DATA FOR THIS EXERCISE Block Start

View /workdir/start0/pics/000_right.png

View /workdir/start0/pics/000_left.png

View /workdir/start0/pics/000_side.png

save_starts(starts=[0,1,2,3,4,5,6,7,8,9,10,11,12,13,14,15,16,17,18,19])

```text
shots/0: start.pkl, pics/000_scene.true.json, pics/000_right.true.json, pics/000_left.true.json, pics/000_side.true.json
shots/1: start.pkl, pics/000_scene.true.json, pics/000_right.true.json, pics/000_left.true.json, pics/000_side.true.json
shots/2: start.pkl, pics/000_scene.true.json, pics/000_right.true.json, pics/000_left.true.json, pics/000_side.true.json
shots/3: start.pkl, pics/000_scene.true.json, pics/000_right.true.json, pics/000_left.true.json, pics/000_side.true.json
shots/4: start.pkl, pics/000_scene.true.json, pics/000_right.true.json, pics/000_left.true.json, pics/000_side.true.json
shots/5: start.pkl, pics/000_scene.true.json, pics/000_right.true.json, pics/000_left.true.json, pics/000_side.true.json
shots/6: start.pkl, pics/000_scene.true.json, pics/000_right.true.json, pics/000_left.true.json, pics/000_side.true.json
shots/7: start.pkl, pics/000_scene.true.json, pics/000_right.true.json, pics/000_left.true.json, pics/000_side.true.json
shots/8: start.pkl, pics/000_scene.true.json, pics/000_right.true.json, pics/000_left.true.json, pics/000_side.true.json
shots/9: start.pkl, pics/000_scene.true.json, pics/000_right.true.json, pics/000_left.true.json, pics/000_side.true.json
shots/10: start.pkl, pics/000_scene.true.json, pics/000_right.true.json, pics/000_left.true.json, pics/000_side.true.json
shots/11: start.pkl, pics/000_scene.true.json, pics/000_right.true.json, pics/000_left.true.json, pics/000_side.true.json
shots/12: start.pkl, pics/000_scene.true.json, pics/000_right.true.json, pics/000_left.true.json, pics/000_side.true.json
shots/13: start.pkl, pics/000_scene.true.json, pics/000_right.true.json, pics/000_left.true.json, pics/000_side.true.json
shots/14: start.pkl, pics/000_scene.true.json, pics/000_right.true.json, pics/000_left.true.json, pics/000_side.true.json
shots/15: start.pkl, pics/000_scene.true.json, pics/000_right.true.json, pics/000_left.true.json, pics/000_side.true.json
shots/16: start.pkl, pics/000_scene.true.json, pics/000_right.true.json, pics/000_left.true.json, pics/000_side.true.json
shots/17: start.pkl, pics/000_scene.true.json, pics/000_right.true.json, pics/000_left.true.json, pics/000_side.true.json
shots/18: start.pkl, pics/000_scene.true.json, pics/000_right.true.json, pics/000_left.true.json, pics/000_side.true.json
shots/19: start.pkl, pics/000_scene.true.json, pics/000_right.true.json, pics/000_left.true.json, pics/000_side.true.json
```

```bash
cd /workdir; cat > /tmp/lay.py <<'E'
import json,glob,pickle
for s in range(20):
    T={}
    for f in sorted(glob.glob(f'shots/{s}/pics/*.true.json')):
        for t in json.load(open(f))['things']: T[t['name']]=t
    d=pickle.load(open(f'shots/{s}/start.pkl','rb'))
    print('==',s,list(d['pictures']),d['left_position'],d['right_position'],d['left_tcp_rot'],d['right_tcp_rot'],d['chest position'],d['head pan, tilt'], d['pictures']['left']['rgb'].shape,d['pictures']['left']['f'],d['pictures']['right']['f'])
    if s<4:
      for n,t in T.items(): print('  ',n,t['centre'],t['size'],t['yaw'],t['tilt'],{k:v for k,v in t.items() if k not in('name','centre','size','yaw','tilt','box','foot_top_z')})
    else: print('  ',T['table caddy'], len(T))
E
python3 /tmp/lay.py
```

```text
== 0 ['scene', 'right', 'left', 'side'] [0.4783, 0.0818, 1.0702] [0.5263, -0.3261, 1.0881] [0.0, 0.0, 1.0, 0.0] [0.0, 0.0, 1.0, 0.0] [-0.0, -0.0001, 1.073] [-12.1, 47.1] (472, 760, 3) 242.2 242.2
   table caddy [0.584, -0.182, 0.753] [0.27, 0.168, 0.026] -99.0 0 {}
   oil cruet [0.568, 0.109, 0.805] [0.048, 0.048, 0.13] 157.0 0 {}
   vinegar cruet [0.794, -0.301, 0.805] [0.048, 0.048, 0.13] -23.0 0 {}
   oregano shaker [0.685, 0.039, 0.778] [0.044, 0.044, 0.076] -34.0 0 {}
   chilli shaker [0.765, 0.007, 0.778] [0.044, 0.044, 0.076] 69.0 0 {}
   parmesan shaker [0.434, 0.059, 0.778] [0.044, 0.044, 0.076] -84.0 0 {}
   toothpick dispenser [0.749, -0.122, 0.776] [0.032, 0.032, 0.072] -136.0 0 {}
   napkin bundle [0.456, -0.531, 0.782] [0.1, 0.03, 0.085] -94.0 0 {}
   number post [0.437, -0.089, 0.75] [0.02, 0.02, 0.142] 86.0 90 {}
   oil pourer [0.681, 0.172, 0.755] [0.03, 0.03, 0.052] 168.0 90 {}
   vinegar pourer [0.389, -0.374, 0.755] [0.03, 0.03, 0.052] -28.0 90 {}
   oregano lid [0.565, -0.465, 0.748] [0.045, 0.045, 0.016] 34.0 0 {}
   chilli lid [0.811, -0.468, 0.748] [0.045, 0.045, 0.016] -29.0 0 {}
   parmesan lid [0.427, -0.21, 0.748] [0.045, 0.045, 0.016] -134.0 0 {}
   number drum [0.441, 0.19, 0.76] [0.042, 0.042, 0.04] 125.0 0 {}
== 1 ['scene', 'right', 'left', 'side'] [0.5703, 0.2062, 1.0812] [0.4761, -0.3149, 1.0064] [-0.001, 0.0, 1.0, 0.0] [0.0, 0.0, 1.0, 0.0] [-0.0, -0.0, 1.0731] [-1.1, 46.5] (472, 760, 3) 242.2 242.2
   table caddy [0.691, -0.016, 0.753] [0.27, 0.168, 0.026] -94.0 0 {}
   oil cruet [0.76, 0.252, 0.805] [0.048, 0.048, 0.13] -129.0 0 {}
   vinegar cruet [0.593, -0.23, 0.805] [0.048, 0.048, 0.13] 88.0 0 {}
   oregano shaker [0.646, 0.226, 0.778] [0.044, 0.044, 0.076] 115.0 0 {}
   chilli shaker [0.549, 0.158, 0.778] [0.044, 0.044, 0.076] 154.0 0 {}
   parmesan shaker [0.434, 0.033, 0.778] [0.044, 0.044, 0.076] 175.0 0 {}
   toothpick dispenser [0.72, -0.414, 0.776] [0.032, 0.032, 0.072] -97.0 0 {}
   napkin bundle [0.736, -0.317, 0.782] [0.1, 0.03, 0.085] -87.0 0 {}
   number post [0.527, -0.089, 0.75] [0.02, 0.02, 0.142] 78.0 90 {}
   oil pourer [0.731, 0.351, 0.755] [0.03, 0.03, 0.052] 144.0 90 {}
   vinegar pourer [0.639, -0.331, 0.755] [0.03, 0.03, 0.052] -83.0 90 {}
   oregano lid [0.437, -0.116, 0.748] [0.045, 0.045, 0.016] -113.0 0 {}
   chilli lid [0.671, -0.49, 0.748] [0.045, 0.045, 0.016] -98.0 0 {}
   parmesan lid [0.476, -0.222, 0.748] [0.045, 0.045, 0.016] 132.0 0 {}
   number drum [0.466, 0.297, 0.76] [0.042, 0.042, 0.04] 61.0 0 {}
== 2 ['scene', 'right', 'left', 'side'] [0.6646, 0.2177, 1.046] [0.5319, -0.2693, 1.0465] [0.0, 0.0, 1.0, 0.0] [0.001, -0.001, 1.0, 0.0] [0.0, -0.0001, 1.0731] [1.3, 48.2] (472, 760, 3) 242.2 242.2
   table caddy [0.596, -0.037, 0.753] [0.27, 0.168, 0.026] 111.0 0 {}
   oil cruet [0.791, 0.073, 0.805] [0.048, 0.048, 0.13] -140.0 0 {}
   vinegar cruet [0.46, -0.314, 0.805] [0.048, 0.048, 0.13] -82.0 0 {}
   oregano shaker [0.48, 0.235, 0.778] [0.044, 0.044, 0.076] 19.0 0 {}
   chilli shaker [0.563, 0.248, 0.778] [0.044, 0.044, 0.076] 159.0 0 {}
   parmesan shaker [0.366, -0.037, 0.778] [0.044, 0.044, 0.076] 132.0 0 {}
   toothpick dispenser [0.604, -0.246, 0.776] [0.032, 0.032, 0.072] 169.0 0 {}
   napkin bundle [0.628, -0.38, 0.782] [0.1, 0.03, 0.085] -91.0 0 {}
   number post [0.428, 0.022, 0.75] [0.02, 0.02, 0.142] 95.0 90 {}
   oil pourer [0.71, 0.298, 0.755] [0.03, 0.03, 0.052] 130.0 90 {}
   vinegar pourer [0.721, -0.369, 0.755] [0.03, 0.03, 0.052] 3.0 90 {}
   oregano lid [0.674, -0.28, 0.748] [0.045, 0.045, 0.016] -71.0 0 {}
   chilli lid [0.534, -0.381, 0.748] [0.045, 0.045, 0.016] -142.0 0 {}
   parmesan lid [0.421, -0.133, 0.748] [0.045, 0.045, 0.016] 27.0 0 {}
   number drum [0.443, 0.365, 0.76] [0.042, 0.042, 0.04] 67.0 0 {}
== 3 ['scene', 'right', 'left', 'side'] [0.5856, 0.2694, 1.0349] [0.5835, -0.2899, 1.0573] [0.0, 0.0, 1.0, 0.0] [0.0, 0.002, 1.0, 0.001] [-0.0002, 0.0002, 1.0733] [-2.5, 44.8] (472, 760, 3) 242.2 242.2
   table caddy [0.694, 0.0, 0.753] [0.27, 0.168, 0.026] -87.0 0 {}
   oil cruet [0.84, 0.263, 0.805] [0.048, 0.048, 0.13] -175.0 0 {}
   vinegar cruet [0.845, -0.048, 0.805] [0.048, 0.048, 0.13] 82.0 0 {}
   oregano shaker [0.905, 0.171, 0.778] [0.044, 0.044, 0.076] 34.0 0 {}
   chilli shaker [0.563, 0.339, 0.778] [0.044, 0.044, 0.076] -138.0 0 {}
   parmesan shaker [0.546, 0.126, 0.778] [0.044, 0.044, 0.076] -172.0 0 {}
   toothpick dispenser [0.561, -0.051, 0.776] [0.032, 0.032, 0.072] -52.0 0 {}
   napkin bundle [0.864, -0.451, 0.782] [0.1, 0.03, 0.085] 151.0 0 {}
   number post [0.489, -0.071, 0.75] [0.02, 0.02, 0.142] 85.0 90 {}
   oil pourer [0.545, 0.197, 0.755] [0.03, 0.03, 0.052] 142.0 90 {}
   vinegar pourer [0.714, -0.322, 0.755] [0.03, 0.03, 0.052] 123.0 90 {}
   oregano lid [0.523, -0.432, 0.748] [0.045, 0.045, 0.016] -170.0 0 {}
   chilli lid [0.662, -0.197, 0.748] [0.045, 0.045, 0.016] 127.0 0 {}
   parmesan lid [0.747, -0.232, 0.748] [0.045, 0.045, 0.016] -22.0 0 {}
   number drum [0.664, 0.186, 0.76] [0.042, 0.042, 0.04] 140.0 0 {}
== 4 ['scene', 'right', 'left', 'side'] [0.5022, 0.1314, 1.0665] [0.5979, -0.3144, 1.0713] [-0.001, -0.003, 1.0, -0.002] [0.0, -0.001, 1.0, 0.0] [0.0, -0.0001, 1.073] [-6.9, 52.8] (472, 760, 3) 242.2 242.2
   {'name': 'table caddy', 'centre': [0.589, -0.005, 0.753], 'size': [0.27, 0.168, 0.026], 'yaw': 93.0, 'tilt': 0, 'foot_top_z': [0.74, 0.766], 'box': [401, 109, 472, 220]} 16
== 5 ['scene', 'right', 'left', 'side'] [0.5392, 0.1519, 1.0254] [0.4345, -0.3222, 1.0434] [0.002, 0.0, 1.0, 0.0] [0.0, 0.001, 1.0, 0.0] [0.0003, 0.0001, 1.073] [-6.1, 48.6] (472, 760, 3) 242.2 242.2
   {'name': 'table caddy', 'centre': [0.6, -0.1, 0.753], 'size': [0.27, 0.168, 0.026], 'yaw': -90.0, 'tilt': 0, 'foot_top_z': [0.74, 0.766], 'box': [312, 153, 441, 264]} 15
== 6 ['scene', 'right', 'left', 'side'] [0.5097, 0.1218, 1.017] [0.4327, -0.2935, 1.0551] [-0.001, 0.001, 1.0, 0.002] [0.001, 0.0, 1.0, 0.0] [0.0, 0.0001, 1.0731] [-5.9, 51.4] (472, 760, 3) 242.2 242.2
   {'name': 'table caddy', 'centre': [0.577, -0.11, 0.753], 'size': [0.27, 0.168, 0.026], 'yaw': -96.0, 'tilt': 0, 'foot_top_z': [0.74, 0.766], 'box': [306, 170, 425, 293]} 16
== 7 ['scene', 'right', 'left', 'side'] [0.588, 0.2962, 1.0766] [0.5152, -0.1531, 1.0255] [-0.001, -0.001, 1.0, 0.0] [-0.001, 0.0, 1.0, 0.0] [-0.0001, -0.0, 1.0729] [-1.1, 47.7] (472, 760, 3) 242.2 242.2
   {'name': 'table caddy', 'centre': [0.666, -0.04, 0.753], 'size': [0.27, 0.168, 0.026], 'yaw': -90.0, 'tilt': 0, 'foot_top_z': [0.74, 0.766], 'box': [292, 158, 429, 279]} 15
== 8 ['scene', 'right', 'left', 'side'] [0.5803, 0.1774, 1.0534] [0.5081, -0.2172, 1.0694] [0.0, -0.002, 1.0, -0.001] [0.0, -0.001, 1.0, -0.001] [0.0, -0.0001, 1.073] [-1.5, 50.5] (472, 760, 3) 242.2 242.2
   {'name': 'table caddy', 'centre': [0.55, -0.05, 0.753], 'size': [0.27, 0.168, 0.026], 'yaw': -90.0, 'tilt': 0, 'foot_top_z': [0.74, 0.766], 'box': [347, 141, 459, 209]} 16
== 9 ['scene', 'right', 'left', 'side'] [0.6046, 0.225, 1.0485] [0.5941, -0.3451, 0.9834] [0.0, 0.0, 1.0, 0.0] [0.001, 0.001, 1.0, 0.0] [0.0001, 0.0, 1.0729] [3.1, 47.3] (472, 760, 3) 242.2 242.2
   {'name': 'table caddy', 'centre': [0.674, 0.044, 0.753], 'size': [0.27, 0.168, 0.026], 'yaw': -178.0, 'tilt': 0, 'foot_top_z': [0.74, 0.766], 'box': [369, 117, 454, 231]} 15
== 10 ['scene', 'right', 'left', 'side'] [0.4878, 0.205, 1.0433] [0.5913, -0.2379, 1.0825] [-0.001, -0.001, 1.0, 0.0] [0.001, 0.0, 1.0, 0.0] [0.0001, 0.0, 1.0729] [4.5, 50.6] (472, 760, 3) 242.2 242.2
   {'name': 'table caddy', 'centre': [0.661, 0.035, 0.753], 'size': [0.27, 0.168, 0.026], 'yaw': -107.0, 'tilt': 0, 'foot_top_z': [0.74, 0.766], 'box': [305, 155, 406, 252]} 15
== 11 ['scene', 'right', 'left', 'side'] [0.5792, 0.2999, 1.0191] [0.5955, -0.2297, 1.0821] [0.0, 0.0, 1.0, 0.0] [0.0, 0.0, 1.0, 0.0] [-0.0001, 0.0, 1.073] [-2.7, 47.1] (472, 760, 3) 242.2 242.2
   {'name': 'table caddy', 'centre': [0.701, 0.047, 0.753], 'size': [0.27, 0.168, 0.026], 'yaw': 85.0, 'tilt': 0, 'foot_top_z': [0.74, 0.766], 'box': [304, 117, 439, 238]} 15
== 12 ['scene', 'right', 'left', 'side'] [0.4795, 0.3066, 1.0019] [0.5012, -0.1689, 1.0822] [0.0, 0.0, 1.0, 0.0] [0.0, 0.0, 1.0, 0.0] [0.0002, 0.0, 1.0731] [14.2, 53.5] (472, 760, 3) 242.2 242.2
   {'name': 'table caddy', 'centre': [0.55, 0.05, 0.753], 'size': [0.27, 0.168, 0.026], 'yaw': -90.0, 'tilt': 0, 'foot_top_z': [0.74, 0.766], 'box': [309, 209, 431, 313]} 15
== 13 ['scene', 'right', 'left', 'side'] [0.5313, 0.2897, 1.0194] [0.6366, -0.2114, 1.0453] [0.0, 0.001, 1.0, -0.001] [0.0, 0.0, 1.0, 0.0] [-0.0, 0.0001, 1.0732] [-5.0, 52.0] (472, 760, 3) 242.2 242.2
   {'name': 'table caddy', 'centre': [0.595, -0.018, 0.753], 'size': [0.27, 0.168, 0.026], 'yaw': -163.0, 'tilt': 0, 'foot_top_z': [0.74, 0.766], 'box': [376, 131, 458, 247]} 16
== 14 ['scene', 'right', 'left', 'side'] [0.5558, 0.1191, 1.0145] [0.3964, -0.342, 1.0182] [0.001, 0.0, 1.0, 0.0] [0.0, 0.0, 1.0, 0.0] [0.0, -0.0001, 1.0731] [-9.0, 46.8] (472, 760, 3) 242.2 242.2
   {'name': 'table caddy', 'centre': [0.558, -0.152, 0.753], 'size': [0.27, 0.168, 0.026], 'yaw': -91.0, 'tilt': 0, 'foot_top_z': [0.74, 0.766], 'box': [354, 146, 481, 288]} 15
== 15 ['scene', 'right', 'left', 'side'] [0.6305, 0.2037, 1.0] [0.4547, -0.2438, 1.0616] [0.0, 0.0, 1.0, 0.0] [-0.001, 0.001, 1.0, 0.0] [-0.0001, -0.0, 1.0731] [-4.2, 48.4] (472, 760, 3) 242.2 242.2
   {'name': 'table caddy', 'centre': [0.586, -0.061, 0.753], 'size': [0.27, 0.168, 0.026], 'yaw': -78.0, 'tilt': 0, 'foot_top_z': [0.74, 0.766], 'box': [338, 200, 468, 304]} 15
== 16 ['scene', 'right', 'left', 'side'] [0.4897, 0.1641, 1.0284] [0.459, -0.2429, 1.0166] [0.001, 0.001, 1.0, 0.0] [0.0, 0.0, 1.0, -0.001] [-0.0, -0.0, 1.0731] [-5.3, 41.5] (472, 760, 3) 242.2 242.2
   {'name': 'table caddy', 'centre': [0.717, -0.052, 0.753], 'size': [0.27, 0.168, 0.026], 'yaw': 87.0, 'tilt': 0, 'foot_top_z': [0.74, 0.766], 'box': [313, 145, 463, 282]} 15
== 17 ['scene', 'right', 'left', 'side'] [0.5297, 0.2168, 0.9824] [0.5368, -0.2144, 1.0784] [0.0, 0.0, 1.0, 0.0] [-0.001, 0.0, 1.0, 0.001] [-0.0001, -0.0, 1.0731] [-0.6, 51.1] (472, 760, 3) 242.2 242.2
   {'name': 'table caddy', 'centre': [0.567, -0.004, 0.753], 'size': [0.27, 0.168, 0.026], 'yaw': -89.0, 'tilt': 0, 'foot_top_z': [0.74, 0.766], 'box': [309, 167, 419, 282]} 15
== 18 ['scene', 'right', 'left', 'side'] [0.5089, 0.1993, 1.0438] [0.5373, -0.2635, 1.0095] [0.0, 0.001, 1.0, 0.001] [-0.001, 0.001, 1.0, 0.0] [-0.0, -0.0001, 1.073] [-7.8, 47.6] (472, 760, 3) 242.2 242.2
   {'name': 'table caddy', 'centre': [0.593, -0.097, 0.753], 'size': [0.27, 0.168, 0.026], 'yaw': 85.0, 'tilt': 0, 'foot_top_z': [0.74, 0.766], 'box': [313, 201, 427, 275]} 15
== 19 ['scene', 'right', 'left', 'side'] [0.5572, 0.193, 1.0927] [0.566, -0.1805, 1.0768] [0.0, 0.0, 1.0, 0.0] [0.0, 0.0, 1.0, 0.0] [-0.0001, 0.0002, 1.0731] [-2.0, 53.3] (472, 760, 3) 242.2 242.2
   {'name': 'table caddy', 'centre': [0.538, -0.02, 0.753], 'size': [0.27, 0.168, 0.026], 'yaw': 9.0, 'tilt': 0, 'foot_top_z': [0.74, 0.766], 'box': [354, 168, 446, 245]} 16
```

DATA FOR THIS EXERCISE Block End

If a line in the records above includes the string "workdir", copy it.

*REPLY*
View /workdir/start0/pics/000_right.png
View /workdir/start0/pics/000_left.png
View /workdir/start0/pics/000_side.png
cd /workdir; cat > /tmp/lay.py <<'E'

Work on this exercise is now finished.